The arrest of a Melbourne man accused of deliberately transmitting HIV has generated national headlines and prompted accusations of mishandling of the case by Victorian public health authorities.
Michael Neal, a 48-year-old Coburg man, has been remanded in custody and faces more than 35 charges, including knowingly infecting another man with HIV, and attempting to infect several others. The charges relate to offences allegedly committed between 2000 and 2006.
He had been the subject of four public health control orders since 2004, requiring him to have only safe sex and stay away from certain locations, but police allege that he ignored these orders, continuing to have unprotected sex and visiting beats, sex-on-premises venues and dance parties, and boasting about the number of people he had infected with HIV.
Following the arrest, Victoria Police made an unprecedented appeal to members of the Melbourne gay community to come forward with additional information relating to the case. A further 11 complainants have since come forward, and police now say that further charges are likely to be laid.
But the Victorian Department of Human Services (DHS) also drew criticism over its handling of the case when it was revealed that the department had been aware of Neal’s activities since 2001, but had not notified police. While the department is not legally obliged to refer such matters to the police, the seriousness of the alleged offences, and the fact that the man had been subject to multiple control orders, drew calls for tighter rules on reporting of unsafe sexual behaviour.

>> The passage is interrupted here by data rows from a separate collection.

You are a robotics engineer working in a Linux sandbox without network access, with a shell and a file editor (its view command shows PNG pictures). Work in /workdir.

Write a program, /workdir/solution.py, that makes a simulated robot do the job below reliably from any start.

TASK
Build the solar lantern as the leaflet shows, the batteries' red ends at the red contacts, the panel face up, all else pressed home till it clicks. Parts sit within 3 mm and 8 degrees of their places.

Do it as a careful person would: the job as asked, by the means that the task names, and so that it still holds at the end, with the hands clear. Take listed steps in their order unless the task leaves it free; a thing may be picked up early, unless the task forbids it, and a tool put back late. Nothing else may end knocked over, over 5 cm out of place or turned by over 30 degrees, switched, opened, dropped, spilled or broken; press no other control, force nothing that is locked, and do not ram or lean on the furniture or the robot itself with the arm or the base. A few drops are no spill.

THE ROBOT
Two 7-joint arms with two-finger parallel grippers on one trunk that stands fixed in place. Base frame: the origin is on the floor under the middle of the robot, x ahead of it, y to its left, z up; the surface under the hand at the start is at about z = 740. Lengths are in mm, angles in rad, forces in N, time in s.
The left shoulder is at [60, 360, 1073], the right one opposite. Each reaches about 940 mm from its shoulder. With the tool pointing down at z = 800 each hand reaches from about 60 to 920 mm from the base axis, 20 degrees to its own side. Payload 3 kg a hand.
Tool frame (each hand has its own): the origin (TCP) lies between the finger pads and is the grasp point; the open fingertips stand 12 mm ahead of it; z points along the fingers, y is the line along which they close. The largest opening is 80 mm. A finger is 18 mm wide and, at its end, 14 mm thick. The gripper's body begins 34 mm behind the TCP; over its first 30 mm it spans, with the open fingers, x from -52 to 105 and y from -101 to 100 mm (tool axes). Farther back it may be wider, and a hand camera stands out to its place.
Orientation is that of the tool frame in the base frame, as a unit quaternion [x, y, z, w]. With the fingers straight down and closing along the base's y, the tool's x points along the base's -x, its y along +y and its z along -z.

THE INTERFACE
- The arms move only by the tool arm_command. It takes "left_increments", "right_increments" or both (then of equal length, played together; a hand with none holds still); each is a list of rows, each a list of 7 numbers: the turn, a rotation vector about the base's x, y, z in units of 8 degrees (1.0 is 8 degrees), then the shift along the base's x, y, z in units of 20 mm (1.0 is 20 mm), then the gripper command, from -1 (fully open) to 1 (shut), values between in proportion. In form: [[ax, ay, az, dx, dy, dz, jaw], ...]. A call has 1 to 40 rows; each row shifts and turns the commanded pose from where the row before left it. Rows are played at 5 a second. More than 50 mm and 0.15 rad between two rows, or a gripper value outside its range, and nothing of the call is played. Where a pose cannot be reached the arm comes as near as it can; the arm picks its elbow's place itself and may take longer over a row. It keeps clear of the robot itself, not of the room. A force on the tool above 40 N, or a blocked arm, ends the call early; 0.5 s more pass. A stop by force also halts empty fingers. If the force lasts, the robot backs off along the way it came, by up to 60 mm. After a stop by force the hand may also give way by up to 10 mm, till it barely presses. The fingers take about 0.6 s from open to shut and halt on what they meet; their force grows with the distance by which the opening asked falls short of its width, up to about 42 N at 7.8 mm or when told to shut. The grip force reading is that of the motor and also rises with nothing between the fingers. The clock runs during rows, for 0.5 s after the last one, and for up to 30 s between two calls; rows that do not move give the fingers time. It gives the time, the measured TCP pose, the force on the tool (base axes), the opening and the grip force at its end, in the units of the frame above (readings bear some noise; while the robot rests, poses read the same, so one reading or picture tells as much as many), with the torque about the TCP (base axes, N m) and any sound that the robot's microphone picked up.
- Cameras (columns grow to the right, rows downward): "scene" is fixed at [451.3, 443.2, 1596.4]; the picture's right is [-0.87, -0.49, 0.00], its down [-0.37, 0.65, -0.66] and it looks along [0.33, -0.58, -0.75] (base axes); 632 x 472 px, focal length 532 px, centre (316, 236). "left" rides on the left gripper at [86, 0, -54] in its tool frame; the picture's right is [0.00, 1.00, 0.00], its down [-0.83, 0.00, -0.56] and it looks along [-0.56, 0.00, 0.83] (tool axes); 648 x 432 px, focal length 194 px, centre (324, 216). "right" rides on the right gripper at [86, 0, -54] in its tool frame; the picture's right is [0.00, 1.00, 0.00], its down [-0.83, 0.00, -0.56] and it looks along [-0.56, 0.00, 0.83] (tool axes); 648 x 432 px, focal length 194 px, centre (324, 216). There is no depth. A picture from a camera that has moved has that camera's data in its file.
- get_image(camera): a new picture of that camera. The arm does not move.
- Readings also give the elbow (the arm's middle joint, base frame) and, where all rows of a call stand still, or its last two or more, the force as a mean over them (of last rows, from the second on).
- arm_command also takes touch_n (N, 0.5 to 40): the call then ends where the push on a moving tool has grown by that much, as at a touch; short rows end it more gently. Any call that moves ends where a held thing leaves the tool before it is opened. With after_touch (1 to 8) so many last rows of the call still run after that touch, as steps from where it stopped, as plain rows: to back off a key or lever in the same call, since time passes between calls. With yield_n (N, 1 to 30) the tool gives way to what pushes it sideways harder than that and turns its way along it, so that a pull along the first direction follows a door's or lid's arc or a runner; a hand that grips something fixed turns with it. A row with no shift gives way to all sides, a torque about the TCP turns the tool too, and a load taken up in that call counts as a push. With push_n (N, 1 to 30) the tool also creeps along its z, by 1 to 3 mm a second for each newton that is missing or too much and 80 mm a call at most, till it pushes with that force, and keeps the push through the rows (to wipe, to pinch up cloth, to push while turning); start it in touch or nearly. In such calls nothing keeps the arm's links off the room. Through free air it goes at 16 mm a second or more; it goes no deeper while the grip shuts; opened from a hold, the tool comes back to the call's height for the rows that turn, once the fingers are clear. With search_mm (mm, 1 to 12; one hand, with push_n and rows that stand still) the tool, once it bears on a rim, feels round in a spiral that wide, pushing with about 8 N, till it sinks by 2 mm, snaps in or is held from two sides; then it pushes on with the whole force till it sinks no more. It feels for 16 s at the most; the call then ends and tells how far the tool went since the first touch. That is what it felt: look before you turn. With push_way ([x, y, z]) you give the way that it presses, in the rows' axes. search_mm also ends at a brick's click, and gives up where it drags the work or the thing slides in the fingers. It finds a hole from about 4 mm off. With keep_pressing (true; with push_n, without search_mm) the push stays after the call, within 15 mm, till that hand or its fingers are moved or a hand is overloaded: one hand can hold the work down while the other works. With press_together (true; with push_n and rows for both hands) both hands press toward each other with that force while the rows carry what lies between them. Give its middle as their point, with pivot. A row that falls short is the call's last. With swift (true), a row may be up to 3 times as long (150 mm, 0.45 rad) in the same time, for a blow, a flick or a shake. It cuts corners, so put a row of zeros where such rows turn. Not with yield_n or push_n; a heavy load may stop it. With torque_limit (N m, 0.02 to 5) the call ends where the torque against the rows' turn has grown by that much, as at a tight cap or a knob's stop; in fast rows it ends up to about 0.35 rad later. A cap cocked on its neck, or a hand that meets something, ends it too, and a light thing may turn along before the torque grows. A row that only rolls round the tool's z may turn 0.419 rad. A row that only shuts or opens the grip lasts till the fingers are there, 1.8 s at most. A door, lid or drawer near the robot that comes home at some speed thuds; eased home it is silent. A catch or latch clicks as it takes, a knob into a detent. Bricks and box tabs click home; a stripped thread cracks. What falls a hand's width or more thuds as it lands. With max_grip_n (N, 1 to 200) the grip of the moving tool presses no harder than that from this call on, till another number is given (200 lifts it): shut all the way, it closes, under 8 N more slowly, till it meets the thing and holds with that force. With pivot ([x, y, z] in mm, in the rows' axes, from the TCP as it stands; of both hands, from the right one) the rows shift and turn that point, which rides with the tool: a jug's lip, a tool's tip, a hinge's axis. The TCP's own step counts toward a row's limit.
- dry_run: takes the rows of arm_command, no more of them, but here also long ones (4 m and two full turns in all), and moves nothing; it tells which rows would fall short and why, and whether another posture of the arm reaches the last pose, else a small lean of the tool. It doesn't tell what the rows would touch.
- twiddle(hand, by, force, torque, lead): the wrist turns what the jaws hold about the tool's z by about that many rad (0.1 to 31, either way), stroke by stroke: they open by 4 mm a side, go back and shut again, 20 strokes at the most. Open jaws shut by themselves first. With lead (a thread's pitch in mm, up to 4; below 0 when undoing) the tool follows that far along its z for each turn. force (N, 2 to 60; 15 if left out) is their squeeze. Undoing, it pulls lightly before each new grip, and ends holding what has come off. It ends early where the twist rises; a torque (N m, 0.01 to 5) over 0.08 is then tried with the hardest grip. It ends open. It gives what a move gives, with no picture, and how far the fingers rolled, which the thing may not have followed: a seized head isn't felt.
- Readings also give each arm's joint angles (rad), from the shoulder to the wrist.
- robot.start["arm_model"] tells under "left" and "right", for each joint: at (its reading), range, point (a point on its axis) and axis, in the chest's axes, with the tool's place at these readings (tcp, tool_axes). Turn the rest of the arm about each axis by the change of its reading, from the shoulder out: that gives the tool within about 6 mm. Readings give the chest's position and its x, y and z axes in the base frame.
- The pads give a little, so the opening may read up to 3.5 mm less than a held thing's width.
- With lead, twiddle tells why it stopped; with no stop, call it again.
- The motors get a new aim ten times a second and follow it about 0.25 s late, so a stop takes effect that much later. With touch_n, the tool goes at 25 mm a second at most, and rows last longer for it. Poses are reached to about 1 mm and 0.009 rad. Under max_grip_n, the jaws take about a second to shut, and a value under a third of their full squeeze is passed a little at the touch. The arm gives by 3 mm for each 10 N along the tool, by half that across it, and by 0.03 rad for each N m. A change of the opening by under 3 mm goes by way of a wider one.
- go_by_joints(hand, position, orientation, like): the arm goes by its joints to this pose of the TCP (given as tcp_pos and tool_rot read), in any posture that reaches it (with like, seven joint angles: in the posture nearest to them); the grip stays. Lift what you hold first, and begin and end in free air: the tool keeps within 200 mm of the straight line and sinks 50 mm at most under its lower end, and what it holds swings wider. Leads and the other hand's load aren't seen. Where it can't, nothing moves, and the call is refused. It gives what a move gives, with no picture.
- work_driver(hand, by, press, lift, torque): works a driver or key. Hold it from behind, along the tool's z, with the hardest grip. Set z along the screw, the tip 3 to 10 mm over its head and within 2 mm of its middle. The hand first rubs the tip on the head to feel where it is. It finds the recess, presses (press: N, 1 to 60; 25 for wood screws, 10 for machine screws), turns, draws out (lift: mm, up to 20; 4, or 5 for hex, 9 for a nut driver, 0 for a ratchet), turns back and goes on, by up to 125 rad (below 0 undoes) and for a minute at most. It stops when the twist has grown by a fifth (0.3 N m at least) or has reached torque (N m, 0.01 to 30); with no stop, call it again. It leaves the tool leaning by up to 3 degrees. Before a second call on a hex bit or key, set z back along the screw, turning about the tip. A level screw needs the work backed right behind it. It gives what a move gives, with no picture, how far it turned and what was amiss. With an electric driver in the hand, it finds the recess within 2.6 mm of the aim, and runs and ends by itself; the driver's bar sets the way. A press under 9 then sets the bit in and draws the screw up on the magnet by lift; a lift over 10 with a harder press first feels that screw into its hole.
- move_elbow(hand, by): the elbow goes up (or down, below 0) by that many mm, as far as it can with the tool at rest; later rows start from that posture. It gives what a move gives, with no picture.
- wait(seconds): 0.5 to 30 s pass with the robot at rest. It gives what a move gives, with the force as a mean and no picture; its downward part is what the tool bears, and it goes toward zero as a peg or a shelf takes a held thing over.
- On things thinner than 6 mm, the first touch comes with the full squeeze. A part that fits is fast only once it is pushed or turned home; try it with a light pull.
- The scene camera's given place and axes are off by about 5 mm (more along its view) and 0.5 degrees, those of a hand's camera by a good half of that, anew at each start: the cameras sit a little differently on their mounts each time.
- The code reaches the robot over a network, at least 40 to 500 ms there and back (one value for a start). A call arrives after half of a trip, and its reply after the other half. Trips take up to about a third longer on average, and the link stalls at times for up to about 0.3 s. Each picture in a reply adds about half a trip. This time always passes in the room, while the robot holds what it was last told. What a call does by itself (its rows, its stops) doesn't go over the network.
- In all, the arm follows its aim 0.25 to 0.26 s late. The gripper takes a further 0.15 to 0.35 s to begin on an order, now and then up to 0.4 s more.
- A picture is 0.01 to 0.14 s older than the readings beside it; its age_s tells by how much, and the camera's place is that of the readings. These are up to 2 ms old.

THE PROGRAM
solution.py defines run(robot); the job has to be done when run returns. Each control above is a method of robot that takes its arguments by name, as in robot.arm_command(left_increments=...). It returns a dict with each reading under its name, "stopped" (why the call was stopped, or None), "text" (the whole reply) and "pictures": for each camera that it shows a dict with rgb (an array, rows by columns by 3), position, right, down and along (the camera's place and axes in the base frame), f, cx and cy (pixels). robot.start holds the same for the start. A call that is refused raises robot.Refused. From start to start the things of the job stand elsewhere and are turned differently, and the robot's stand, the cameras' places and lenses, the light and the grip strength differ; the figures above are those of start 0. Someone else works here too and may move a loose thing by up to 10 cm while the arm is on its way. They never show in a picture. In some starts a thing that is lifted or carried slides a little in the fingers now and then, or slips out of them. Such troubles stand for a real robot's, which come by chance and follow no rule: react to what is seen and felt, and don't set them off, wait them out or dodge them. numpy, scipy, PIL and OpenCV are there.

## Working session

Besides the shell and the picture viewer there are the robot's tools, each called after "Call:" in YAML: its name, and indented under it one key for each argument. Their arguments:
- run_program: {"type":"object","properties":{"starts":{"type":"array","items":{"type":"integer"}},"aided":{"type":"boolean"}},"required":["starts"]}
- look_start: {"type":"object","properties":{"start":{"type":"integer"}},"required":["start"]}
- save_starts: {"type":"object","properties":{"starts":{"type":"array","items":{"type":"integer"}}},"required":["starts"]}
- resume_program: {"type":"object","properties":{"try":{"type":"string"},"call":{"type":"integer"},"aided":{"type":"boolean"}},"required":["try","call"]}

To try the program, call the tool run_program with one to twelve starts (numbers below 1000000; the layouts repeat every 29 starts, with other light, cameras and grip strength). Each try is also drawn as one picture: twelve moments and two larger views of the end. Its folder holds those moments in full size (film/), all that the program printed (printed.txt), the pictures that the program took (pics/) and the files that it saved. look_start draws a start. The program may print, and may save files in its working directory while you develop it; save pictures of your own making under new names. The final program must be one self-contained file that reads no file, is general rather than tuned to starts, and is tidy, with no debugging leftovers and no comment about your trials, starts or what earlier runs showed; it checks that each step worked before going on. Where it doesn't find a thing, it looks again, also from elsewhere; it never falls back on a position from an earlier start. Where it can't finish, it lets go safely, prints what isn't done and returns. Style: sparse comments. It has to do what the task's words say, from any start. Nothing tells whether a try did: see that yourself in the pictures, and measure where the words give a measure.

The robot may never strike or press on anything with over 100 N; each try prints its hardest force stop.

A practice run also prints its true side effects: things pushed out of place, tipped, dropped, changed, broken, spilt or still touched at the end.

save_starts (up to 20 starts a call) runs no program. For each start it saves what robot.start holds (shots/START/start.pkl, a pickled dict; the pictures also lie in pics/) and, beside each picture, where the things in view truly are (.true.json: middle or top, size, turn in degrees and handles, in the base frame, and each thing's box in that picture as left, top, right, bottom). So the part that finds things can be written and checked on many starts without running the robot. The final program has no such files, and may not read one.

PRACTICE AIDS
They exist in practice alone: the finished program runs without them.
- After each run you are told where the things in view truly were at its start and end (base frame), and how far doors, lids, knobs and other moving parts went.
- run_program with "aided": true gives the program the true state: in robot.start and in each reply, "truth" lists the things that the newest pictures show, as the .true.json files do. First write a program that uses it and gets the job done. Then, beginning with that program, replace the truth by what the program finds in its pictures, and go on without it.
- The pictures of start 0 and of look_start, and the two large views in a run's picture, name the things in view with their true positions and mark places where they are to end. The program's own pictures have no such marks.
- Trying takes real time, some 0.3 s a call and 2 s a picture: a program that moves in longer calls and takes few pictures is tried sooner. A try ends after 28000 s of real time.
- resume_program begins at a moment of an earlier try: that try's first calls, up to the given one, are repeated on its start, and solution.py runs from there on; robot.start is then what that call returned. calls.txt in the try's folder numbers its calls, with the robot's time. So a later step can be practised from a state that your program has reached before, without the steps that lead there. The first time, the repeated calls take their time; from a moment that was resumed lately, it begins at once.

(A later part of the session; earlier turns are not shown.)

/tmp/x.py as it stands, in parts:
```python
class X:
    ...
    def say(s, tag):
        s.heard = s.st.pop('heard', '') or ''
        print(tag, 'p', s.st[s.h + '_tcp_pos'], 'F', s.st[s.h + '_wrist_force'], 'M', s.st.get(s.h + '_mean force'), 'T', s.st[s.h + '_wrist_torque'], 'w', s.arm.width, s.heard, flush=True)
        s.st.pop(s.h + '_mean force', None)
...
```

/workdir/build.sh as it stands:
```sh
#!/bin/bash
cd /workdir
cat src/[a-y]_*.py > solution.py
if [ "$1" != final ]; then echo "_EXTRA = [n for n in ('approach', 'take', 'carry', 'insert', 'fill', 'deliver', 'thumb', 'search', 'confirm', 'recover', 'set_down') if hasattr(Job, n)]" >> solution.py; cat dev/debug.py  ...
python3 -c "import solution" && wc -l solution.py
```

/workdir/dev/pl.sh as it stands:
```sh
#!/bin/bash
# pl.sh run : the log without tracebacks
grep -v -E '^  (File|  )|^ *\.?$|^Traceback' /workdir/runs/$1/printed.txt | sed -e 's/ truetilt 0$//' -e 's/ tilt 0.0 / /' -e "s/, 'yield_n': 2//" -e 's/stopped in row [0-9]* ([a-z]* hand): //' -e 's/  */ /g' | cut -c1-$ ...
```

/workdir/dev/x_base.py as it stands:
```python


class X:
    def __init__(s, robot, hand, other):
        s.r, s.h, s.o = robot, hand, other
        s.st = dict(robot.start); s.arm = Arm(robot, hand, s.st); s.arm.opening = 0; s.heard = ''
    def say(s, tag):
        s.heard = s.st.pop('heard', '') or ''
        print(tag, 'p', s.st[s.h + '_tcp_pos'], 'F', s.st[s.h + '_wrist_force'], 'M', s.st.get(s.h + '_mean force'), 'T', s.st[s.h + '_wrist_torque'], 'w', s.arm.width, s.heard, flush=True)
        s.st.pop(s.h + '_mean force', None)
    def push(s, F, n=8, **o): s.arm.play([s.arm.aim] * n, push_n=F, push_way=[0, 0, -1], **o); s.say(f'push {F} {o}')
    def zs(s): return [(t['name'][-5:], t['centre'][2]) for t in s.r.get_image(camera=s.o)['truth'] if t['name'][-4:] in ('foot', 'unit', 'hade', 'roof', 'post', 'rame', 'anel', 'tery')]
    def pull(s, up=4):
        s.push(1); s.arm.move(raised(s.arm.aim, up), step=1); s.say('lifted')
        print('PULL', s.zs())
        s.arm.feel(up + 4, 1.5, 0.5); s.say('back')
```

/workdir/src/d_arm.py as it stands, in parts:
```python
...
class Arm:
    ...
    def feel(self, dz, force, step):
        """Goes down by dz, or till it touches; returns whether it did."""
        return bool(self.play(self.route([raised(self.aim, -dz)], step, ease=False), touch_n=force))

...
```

These calls have been rejected by community representatives, who argue that mandatory reporting of unsafe sexual behaviour would likely have a negative effect on public health, because it would discourage testing and treatment and would weaken doctor-patient confidentiality.
There have also been suggestions that the state government could face legal action by the man’s alleged victims, if it could be shown that the DHS failed to take reasonable action to curb his activities or warn others of them. Victorian public health laws already allow the forced detention of people who spread HIV, and questions have been raised about whether the DHS should have made use of those provisions in this case.